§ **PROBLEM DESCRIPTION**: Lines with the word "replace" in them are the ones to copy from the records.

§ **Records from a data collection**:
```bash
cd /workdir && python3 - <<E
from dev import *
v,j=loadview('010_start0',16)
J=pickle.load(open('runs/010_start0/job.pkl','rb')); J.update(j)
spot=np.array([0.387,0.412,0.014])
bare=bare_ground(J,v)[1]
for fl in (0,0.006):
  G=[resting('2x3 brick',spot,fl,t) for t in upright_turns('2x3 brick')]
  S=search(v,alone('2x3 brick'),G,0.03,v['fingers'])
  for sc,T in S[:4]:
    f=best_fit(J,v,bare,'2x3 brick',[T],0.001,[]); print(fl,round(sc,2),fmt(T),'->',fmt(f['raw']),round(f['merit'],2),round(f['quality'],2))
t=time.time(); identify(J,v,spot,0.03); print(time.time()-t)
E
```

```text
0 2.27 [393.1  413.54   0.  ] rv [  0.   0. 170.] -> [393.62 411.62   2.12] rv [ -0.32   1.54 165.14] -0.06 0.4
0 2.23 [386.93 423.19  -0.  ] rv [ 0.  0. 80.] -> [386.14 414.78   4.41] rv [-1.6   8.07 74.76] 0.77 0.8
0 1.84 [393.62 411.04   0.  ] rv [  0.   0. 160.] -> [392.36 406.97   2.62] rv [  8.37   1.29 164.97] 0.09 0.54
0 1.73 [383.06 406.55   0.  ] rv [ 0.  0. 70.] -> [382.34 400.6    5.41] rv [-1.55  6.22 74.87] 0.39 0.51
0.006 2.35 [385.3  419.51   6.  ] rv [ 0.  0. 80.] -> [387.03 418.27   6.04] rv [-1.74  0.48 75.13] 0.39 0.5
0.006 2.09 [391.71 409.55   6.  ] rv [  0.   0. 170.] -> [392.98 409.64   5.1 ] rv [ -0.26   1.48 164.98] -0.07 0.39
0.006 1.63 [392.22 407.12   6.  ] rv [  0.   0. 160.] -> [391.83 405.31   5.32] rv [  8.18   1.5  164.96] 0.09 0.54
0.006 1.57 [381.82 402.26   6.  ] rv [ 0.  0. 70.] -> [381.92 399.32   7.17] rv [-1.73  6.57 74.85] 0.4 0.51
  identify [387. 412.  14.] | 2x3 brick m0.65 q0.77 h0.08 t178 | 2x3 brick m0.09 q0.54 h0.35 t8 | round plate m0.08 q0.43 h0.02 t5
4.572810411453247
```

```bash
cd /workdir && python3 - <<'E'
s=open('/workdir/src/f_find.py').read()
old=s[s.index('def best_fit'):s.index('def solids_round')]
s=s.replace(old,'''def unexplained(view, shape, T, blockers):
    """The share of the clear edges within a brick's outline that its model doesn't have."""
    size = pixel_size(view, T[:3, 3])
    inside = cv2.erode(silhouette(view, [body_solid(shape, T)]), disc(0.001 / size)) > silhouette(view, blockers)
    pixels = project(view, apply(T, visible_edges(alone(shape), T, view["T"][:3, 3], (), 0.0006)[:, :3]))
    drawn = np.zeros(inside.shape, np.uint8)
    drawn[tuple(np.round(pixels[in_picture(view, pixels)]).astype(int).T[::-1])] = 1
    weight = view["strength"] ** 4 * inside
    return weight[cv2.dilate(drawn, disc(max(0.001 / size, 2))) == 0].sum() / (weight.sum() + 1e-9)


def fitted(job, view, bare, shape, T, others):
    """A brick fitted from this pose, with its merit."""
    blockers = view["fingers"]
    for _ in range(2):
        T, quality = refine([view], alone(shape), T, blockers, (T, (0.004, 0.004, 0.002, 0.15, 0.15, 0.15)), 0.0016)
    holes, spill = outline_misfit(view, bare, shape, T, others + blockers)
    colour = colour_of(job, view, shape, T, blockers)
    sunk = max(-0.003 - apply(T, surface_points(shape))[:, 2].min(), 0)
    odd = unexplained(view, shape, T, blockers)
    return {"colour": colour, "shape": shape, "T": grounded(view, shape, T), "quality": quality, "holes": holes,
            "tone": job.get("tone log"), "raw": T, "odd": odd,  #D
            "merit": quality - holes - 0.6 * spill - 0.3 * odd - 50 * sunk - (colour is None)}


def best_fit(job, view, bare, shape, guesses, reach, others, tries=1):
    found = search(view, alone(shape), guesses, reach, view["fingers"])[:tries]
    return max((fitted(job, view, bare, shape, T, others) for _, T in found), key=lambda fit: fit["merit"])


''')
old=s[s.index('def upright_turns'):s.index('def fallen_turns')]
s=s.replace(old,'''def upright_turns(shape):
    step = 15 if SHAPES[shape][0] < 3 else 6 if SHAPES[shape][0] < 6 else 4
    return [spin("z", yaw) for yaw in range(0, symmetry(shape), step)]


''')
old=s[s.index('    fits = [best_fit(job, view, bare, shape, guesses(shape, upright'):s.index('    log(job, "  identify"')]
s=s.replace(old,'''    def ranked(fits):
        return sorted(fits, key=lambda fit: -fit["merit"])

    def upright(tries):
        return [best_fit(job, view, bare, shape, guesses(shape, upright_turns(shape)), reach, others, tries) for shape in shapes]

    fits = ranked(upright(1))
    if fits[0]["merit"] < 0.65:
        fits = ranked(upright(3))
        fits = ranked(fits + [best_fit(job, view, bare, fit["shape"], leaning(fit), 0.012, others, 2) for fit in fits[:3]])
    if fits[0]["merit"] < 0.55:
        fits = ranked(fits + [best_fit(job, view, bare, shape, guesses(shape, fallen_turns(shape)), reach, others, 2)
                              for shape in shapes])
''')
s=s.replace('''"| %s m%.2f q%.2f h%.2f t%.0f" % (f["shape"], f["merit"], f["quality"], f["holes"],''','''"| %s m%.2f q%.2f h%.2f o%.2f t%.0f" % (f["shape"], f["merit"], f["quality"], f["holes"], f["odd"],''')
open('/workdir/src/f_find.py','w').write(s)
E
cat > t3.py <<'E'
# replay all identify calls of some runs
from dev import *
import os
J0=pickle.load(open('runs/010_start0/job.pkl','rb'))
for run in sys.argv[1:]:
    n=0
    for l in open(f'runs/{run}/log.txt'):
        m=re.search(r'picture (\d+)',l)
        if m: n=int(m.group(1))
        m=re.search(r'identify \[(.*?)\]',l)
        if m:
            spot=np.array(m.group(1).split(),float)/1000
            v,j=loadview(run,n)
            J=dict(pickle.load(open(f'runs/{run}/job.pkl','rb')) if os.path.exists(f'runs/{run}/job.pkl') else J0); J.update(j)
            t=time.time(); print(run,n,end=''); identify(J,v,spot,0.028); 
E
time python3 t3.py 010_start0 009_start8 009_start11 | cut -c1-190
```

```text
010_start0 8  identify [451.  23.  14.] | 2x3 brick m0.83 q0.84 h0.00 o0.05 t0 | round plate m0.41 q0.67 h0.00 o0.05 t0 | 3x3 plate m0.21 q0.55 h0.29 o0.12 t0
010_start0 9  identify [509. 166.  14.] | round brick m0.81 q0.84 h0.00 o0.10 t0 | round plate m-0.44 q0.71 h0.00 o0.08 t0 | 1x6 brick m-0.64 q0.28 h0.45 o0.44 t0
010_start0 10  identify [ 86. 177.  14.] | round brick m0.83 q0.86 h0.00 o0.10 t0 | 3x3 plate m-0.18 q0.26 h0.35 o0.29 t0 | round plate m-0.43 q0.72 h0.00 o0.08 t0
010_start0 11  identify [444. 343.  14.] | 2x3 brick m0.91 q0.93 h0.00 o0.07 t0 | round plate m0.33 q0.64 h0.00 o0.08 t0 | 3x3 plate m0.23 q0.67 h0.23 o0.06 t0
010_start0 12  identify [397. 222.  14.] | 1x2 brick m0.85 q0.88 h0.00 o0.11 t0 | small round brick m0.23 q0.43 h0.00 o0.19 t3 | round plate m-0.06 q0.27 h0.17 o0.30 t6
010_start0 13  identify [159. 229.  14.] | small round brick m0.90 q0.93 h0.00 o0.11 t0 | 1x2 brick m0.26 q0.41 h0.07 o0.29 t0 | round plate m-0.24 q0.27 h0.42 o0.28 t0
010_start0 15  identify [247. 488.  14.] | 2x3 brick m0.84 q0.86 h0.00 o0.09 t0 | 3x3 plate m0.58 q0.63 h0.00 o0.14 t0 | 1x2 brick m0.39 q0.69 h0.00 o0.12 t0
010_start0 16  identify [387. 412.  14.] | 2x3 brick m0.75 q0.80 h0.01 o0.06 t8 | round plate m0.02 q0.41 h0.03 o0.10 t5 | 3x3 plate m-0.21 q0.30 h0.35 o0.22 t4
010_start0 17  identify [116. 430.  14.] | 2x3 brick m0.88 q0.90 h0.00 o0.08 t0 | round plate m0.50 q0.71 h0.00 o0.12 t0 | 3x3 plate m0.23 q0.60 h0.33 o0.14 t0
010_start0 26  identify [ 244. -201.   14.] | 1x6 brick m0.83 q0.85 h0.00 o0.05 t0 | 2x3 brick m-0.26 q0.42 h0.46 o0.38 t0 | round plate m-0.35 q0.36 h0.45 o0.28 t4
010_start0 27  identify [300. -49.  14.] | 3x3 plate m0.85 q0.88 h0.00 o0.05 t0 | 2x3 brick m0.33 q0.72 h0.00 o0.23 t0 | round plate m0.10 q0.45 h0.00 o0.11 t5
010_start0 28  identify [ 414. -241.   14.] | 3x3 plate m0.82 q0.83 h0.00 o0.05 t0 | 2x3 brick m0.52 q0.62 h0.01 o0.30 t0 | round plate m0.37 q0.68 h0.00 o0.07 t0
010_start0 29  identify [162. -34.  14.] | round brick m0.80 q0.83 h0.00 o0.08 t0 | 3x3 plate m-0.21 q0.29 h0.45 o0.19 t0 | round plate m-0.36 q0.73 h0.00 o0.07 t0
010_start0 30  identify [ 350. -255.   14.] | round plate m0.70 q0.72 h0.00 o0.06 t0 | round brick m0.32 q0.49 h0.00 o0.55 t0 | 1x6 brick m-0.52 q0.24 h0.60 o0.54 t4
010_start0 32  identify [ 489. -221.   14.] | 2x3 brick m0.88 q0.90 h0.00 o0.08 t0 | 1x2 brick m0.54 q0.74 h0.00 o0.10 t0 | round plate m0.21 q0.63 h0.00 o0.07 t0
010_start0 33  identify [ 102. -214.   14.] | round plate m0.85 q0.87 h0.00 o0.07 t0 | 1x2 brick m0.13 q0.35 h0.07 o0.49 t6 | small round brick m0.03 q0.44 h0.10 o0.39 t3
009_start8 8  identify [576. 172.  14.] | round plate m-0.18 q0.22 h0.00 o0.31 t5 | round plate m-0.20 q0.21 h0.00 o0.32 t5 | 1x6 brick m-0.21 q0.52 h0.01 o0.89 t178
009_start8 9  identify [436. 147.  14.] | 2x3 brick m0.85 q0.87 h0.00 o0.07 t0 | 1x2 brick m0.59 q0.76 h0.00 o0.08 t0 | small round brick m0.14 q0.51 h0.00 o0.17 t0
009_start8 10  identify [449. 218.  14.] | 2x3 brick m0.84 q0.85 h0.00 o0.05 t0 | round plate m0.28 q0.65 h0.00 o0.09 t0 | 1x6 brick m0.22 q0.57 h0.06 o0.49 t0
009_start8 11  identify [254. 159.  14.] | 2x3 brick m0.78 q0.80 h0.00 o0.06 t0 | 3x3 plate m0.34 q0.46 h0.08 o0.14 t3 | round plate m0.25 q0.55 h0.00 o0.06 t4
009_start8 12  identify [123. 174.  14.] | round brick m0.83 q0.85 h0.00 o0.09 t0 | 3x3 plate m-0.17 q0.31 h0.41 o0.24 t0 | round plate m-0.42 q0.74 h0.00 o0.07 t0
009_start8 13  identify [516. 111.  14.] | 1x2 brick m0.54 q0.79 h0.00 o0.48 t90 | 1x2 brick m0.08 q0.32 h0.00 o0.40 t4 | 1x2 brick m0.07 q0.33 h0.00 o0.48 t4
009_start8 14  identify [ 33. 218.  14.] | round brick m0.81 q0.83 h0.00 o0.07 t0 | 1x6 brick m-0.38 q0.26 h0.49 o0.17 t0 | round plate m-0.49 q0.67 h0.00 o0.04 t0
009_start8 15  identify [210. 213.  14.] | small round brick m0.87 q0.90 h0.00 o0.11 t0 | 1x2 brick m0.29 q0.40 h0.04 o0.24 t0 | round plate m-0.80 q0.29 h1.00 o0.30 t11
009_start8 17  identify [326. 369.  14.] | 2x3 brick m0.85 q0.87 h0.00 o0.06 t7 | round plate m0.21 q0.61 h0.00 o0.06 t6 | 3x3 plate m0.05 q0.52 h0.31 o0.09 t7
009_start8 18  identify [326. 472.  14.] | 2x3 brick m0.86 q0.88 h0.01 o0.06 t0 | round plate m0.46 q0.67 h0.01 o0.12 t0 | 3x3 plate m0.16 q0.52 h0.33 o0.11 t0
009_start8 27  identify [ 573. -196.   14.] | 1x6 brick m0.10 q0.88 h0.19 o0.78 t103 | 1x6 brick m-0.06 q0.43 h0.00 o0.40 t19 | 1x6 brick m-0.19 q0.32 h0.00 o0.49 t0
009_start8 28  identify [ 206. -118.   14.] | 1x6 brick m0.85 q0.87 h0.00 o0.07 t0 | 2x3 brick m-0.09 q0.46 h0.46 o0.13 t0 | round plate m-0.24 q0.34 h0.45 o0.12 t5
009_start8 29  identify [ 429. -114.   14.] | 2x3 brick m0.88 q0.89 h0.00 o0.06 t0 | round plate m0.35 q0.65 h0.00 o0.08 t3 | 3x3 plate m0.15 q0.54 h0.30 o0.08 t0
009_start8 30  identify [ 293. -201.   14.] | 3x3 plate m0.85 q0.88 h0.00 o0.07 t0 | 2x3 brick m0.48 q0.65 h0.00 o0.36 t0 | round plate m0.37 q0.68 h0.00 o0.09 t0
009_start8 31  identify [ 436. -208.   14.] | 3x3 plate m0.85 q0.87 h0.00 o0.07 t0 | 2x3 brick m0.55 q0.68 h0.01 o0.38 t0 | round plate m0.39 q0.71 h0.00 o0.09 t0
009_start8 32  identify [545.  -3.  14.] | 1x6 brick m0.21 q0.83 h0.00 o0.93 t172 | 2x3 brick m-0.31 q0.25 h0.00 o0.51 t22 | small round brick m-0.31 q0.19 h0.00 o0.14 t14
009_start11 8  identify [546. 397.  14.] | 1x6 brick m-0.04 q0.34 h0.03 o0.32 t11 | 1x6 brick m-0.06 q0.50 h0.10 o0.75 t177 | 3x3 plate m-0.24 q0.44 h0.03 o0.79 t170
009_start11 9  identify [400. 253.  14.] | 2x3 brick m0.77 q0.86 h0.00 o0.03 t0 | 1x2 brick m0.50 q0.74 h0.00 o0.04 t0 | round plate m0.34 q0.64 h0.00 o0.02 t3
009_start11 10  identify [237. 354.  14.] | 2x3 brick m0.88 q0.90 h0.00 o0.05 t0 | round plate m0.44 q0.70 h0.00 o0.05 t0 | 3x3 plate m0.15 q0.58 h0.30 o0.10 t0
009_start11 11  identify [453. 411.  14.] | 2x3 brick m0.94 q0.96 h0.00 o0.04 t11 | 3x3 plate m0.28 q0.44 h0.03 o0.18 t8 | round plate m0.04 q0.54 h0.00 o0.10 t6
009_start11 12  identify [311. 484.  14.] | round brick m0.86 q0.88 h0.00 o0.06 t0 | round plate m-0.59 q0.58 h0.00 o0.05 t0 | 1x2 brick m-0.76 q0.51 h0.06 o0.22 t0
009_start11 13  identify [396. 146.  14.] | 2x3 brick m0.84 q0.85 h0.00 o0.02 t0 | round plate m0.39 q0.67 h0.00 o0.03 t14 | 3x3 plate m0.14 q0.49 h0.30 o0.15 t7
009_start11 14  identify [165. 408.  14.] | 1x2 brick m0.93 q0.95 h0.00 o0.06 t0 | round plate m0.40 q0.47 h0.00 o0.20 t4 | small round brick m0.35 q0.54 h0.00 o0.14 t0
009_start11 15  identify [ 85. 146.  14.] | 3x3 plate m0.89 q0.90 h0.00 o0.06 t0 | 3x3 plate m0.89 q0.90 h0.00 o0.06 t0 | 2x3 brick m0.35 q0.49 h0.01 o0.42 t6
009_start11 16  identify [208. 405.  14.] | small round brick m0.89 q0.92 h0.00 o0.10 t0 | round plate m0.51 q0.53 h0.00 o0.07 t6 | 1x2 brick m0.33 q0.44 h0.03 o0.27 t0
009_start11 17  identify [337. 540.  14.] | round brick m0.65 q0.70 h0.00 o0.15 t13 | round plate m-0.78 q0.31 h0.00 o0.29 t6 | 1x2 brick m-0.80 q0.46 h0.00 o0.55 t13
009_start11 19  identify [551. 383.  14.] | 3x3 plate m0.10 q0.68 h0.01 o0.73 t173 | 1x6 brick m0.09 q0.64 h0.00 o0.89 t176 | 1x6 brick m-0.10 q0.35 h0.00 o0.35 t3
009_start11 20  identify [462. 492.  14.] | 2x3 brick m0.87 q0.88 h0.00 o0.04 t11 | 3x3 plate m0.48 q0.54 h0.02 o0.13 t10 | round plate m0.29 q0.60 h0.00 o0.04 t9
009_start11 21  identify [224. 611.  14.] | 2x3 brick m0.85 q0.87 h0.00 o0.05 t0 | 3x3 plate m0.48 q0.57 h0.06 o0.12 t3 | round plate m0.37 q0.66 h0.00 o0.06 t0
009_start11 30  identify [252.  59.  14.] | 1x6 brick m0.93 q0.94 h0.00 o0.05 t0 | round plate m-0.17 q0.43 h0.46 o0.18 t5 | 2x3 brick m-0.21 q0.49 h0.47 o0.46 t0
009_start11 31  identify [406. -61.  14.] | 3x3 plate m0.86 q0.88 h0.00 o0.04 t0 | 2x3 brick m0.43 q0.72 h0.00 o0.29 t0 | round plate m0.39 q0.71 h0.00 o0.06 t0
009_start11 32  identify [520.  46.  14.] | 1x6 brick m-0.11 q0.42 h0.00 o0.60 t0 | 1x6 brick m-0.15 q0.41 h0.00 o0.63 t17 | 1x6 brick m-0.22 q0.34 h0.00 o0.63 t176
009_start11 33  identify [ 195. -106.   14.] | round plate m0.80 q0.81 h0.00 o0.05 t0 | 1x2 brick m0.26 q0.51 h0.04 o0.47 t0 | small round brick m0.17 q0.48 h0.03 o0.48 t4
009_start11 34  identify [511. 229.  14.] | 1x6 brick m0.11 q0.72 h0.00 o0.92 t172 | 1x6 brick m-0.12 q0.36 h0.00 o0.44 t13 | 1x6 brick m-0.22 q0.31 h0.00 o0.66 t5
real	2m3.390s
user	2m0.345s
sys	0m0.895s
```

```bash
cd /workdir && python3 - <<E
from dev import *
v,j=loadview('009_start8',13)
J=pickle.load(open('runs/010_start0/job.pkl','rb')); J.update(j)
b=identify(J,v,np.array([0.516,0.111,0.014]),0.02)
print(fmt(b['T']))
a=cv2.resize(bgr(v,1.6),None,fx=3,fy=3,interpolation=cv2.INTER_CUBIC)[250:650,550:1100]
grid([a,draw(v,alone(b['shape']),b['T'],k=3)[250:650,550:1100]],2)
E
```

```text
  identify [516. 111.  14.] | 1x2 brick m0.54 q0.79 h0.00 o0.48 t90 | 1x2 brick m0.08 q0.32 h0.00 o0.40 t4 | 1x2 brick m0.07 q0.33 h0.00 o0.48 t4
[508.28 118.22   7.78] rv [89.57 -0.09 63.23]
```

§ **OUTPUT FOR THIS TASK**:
s=s.replace(old,'''def unexplained(view, shape, T, blockers):
s=s.replace(old,'''def upright_turns(shape):
s=s.replace(old,'''    def ranked(fits):
s=s.replace('''"| %s m%.2f q%.2f h%.2f t%.0f" % (f["shape"], f["merit"], f["quality"], f["holes"],''','''"| %s m%.2f q%.2f h%.2f o%.2f t%.0f" % (f["shape"], f["merit"], f["quality"], f["holes"], f["odd"],''')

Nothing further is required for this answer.